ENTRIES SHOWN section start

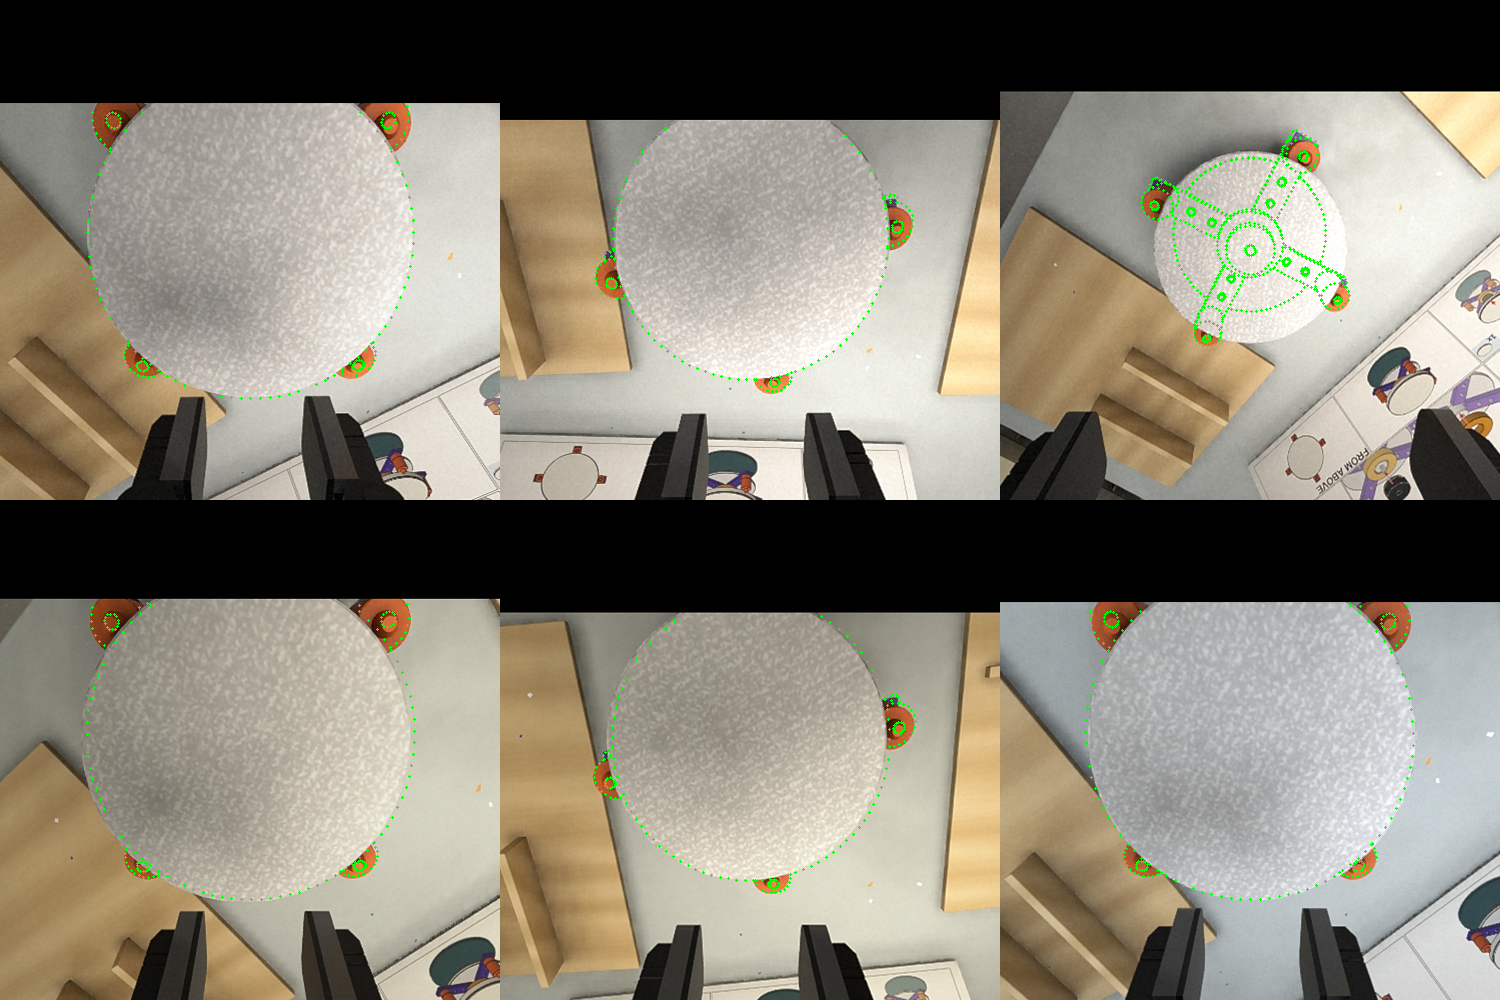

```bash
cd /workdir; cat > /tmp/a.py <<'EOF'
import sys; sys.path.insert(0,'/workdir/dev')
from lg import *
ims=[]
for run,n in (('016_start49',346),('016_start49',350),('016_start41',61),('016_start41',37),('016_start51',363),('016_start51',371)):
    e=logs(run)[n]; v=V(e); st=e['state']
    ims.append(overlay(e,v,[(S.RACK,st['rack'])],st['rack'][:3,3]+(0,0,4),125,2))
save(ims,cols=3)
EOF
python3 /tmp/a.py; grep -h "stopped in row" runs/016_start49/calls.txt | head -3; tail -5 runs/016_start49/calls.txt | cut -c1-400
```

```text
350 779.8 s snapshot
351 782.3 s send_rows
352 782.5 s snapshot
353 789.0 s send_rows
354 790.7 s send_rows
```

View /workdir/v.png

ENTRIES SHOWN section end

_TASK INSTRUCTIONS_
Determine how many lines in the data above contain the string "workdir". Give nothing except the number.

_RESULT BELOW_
3